World records, 30,000 bananas and a marriage proposal: anything goes at the Rotterdam marathon

Written by John Mahnen

With the skates oiled and tucked back into the closet, it’s time to bring the running shoes back into regular use. Running is a serious affair in The Netherlands with some 1.5 inhabitants estimated to be regulars but with the explosion of running events in this country, many over shorter distances, the number of people who lace up trainers and hit the streets is most certainly much higher.

For most runners, the ancient athletic challenge known as the marathon is the summit of their achievements. Some will attempt just one in their lives while many will go on to run multiple events in the course of their lives. The Netherlands boast a number of these prestigious races and while Rotterdam often plays second fiddle to Amsterdam, when it comes to marathons, the harbor city boasts the bigger and better of the two. Nearly 14,000 participants lined up at the start of the 2018 edition in Rotterdam, some 2000 more than Amsterdam. While the Amsterdam race is more popular with runners from abroad, the Rotterdam Marathon is known as a very fast course and has produced two world record times.

The 2019 edition of the Nationale Nederlanden Rotterdam Marathon will be run on Sunday, 7 April. The timing generally means that the weather will be favorable but unseasonably high temperatures have called for measures to be taken in the past and windy days mean the elite times will suffer. The race has roots dating back to 1909 when a Belgian named Niset took the laurels, but the first edition in the modern era was run in 1981 and traditionally the start and finish take place in the city center at the Coolsingel in front of City Hall. The start was moved in 2018 to the foot of the Erasmusbrug.
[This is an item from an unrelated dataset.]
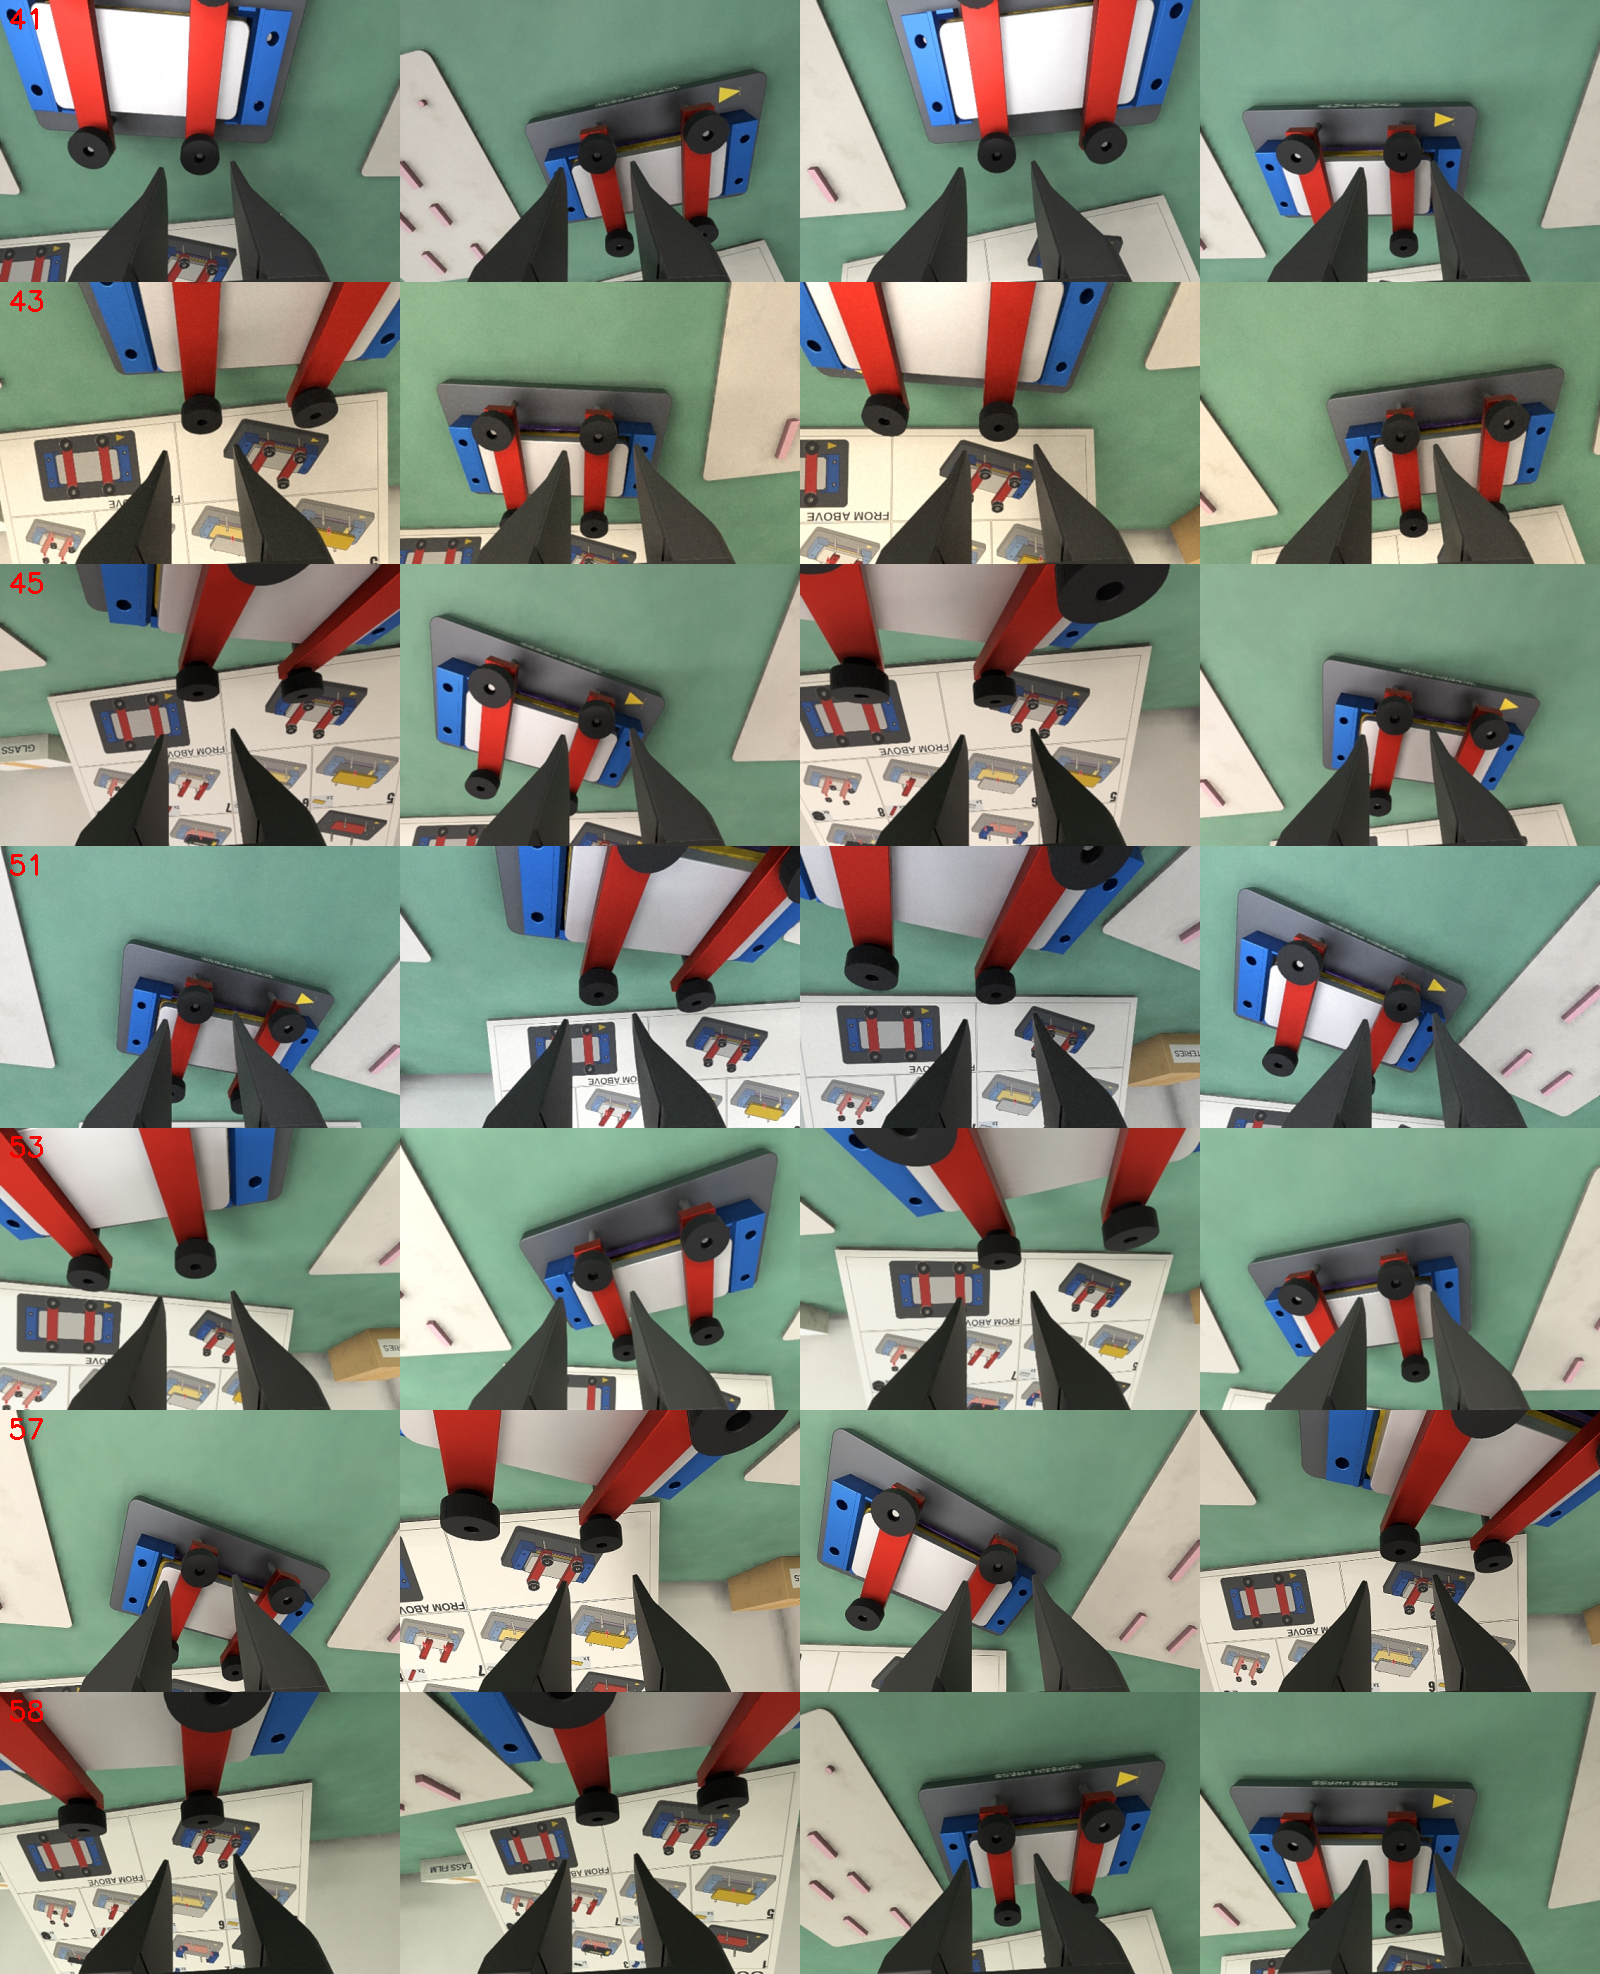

The starter’s pistol is accompanied by a rousing rendition of “You’ll Never Walk Alone” sung by local hero Lee Towers. The event has been dominated for the last two decades by the Kenyans and Ethiopians. No Dutchman has ever won the race, but the women’s race has been won 7 times by a runner with the Dutch nationality. In 2018, Kenyan Kenneth Kipkemoi broke the tape a 2:05:44 while Visiline Jepkesho of Ethiopia took the honors for the ladies.

In addition to the main event, there is a Quarter Marathon, a City Run (4.2km) and a Kid’s Run. For business teams, there are relays to be run dividing the arduous task of taming the Rotterdam tarmac among colleagues. For the non-runners, Rotterdam is known for its raucous supports who line the route and make a day of cheering on the harriers. The event brings out the best of the port city and its inhabitants. High-fives along the route are commonplace and even a marriage proposal at the finish are among the happy memories on offer.

The Rotterdam Marathon is a big deal in Rotterdam. To be sure, it cannot compare to a London, New York or Boston in terms of stature and budget but Nationale Nederlanden and the City of Rotterdam underwrite a big part of the budget, which is the better part of a million euros and a local fruit importer takes care of the 30,000 bananas needed to nourish the participants. Major parts of the city are shut down to traffic and pedestrians, cyclist and automobiles are forced to find alternatives to reach their destinations. Some 1,800 volunteers are needed to keep the event running smoothly and keep the runners safe. But long after the winners have crossed the finish line, some of the most beautiful stories play out. Scenes of joy as well as heartbreak as some runners better their personal goals while others are forced to abandon or grimace with pain as injuries wreak havoc on tired bodies and feet. Many who run the marathon do so for another, often raising money for good causes. While the NN Rotterdam Marathon is associated to an official charity partner (in 2019 it is the Linda Foundation) many runners raise money for smaller causes close to their hearts.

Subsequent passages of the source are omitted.